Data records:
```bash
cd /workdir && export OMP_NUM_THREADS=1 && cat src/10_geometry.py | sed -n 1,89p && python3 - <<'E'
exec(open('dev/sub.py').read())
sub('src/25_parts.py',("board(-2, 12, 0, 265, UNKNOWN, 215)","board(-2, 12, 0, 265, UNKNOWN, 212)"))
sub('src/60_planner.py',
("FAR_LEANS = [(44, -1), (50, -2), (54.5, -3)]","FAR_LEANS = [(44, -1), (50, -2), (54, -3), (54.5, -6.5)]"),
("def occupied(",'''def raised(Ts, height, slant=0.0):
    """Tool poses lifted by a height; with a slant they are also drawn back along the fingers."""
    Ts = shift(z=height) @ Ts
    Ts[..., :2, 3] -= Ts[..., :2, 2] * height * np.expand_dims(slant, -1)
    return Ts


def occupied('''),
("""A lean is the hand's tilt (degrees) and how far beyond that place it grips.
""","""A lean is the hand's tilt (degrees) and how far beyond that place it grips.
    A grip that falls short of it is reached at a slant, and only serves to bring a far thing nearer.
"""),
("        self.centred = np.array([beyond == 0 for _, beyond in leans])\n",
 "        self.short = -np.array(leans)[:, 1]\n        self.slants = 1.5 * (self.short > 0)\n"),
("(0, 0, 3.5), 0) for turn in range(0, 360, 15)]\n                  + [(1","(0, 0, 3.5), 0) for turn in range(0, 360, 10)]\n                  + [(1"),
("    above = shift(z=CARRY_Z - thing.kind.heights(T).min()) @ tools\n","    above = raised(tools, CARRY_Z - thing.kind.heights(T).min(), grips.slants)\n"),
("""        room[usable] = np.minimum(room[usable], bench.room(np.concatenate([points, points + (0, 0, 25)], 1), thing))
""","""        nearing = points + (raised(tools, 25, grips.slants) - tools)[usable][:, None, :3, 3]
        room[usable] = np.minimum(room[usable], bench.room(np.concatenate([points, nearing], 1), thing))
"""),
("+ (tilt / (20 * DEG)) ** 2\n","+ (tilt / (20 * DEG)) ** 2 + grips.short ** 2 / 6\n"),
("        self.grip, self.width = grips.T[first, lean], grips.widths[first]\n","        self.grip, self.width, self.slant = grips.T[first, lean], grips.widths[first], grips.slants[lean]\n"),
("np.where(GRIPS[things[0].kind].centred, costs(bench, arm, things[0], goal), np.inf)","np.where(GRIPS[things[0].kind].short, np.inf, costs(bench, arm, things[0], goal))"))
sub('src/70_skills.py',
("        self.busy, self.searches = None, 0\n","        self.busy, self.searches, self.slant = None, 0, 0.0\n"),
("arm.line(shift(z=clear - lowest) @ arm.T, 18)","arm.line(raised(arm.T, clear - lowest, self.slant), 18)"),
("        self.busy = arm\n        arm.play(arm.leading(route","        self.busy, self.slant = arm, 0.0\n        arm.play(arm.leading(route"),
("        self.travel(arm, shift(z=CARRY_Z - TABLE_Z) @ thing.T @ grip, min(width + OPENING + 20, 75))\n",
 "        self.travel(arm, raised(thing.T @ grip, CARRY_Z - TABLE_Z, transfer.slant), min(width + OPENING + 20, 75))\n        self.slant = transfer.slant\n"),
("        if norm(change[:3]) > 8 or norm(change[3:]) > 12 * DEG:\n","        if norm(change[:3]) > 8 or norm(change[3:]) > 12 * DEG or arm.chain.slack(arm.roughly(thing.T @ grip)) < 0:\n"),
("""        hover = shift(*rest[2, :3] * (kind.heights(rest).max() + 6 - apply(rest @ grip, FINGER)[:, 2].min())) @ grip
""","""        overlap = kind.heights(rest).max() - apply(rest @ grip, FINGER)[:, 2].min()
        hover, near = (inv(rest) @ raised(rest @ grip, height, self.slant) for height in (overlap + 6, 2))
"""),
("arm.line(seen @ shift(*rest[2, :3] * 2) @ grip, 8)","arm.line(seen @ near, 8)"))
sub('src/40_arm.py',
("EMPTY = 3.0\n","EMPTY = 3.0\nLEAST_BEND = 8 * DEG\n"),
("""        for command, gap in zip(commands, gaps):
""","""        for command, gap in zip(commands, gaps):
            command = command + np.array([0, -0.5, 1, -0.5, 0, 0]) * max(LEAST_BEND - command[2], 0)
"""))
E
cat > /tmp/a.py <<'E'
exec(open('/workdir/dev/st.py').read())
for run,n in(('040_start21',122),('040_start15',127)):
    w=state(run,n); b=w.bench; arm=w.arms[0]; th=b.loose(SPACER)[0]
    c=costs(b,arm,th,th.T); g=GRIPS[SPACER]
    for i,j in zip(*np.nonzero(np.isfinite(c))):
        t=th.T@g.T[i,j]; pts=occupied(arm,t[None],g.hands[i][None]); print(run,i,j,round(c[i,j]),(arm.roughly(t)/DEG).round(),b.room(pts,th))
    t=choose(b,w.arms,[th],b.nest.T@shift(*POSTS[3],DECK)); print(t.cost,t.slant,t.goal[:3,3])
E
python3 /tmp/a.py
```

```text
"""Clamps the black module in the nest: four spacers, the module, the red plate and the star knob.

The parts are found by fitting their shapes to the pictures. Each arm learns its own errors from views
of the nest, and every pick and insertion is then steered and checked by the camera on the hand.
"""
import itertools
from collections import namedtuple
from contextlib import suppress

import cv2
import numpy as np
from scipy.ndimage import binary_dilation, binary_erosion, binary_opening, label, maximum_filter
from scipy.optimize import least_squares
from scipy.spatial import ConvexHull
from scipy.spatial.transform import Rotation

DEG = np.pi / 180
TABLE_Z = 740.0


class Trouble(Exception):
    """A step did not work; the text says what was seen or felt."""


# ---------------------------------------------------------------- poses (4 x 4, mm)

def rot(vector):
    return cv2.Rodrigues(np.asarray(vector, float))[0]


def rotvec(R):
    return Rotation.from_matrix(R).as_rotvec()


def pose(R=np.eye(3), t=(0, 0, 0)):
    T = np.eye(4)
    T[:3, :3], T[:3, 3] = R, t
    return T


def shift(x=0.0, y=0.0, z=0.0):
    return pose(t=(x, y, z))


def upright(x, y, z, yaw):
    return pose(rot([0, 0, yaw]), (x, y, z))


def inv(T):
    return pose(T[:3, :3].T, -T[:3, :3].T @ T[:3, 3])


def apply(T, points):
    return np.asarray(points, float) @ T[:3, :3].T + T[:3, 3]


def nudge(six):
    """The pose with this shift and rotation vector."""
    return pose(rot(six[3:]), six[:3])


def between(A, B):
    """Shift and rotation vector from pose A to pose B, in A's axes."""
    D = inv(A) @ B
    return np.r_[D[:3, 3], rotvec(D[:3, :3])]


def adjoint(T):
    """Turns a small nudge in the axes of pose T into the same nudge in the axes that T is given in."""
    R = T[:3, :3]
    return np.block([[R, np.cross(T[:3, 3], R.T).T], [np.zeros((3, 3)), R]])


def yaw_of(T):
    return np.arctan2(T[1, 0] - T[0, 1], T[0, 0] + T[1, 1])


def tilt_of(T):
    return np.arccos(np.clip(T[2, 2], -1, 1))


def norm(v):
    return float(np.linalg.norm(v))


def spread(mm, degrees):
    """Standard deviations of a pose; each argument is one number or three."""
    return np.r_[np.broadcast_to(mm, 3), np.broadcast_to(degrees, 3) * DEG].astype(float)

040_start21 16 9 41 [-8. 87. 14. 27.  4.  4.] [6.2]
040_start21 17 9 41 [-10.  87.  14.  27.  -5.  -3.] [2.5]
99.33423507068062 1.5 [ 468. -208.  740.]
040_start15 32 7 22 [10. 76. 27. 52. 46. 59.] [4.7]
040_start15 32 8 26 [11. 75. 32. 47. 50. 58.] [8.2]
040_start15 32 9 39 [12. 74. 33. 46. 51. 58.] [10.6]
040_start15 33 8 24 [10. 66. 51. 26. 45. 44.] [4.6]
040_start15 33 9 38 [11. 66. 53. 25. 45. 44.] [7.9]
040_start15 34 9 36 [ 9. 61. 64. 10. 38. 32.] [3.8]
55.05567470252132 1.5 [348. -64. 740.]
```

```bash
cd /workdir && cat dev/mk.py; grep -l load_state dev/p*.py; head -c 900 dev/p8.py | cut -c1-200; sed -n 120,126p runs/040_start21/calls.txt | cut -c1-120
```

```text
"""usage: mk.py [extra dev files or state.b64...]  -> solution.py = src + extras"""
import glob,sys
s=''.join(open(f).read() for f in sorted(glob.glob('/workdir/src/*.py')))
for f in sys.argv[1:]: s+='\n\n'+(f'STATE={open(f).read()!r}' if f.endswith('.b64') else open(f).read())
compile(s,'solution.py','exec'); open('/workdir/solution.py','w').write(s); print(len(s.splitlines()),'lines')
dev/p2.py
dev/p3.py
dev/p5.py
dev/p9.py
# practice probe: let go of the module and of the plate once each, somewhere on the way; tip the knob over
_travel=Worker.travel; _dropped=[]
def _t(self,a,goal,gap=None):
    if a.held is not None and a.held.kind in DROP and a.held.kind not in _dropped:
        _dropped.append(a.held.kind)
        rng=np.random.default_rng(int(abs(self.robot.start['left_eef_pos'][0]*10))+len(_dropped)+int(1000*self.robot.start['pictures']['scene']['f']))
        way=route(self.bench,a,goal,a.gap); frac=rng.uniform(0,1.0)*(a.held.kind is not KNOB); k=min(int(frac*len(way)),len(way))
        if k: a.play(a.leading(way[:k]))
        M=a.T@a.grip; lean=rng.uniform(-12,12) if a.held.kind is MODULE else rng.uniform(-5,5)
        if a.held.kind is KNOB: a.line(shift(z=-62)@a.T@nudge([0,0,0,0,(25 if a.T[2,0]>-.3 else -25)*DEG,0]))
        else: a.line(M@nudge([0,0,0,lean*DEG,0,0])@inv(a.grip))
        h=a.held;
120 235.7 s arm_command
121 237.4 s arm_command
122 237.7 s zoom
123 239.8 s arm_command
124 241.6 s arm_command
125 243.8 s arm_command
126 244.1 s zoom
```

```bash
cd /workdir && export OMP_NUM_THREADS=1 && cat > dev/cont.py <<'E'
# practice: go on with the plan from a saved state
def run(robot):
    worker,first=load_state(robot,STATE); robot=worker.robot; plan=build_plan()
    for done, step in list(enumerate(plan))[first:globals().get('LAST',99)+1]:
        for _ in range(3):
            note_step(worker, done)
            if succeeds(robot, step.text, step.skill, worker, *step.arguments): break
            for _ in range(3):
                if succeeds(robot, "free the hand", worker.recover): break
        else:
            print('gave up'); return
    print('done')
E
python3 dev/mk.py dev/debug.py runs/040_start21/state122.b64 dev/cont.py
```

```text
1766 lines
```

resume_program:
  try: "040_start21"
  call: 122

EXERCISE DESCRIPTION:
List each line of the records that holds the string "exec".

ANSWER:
exec(open('dev/sub.py').read())
exec(open('/workdir/dev/st.py').read())
compile(s,'solution.py','exec'); open('/workdir/solution.py','w').write(s); print(len(s.splitlines()),'lines')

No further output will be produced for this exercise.